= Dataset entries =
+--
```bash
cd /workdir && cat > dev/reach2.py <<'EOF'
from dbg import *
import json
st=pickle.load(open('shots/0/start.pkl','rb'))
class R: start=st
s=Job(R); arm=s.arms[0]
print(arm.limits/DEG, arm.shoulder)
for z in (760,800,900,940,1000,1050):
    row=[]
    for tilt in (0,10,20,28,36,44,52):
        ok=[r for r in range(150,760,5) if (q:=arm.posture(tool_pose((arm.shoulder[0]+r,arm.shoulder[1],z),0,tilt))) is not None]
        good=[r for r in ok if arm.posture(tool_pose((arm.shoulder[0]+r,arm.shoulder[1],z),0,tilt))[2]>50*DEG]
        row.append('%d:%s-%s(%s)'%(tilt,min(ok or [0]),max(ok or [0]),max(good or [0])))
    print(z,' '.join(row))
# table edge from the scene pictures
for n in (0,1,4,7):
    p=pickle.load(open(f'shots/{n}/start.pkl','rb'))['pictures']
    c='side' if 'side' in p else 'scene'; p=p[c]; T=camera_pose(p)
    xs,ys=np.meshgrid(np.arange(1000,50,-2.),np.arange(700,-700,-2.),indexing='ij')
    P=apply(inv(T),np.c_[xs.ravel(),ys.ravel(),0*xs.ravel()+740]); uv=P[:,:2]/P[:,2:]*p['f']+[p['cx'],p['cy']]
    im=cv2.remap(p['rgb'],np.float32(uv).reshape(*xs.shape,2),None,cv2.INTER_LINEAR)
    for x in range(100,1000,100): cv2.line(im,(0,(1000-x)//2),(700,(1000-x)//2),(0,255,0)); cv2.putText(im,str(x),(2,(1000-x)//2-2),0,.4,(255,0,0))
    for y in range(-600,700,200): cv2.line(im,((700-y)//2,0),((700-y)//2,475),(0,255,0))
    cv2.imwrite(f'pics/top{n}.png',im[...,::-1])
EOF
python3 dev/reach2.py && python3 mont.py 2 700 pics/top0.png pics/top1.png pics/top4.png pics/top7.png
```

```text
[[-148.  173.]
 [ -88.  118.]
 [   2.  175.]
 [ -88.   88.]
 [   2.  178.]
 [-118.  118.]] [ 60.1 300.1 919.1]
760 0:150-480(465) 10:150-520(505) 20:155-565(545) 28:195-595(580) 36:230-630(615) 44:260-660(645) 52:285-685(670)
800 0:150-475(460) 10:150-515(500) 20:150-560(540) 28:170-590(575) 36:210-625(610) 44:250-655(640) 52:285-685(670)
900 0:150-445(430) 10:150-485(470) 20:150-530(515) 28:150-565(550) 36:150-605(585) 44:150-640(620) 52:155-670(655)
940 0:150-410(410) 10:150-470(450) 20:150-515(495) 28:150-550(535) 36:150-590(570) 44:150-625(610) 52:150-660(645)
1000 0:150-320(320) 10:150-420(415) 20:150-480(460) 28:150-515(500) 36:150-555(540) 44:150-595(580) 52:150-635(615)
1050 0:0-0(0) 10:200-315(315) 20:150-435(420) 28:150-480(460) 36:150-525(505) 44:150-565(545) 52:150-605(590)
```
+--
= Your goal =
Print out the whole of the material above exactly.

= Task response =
```bash
cd /workdir && cat > dev/reach2.py <<'EOF'
from dbg import *
import json
st=pickle.load(open('shots/0/start.pkl','rb'))
class R: start=st
s=Job(R); arm=s.arms[0]
print(arm.limits/DEG, arm.shoulder)
for z in (760,800,900,940,1000,1050):
    row=[]
    for tilt in (0,10,20,28,36,44,52):
        ok=[r for r in range(150,760,5) if (q:=arm.posture(tool_pose((arm.shoulder[0]+r,arm.shoulder[1],z),0,tilt))) is not None]
        good=[r for r in ok if arm.posture(tool_pose((arm.shoulder[0]+r,arm.shoulder[1],z),0,tilt))[2]>50*DEG]
        row.append('%d:%s-%s(%s)'%(tilt,min(ok or [0]),max(ok or [0]),max(good or [0])))
    print(z,' '.join(row))
# table edge from the scene pictures
for n in (0,1,4,7):
    p=pickle.load(open(f'shots/{n}/start.pkl','rb'))['pictures']
    c='side' if 'side' in p else 'scene'; p=p[c]; T=camera_pose(p)
    xs,ys=np.meshgrid(np.arange(1000,50,-2.),np.arange(700,-700,-2.),indexing='ij')
    P=apply(inv(T),np.c_[xs.ravel(),ys.ravel(),0*xs.ravel()+740]); uv=P[:,:2]/P[:,2:]*p['f']+[p['cx'],p['cy']]
    im=cv2.remap(p['rgb'],np.float32(uv).reshape(*xs.shape,2),None,cv2.INTER_LINEAR)
    for x in range(100,1000,100): cv2.line(im,(0,(1000-x)//2),(700,(1000-x)//2),(0,255,0)); cv2.putText(im,str(x),(2,(1000-x)//2-2),0,.4,(255,0,0))
    for y in range(-600,700,200): cv2.line(im,((700-y)//2,0),((700-y)//2,475),(0,255,0))
    cv2.imwrite(f'pics/top{n}.png',im[...,::-1])
EOF
python3 dev/reach2.py && python3 mont.py 2 700 pics/top0.png pics/top1.png pics/top4.png pics/top7.png
```

```text
[[-148.  173.]
 [ -88.  118.]
 [   2.  175.]
 [ -88.   88.]
 [   2.  178.]
 [-118.  118.]] [ 60.1 300.1 919.1]
760 0:150-480(465) 10:150-520(505) 20:155-565(545) 28:195-595(580) 36:230-630(615) 44:260-660(645) 52:285-685(670)
800 0:150-475(460) 10:150-515(500) 20:150-560(540) 28:170-590(575) 36:210-625(610) 44:250-655(640) 52:285-685(670)
900 0:150-445(430) 10:150-485(470) 20:150-530(515) 28:150-565(550) 36:150-605(585) 44:150-640(620) 52:155-670(655)
940 0:150-410(410) 10:150-470(450) 20:150-515(495) 28:150-550(535) 36:150-590(570) 44:150-625(610) 52:150-660(645)
1000 0:150-320(320) 10:150-420(415) 20:150-480(460) 28:150-515(500) 36:150-555(540) 44:150-595(580) 52:150-635(615)
1050 0:0-0(0) 10:200-315(315) 20:150-435(420) 28:150-480(460) 36:150-525(505) 44:150-565(545) 52:150-605(590)
```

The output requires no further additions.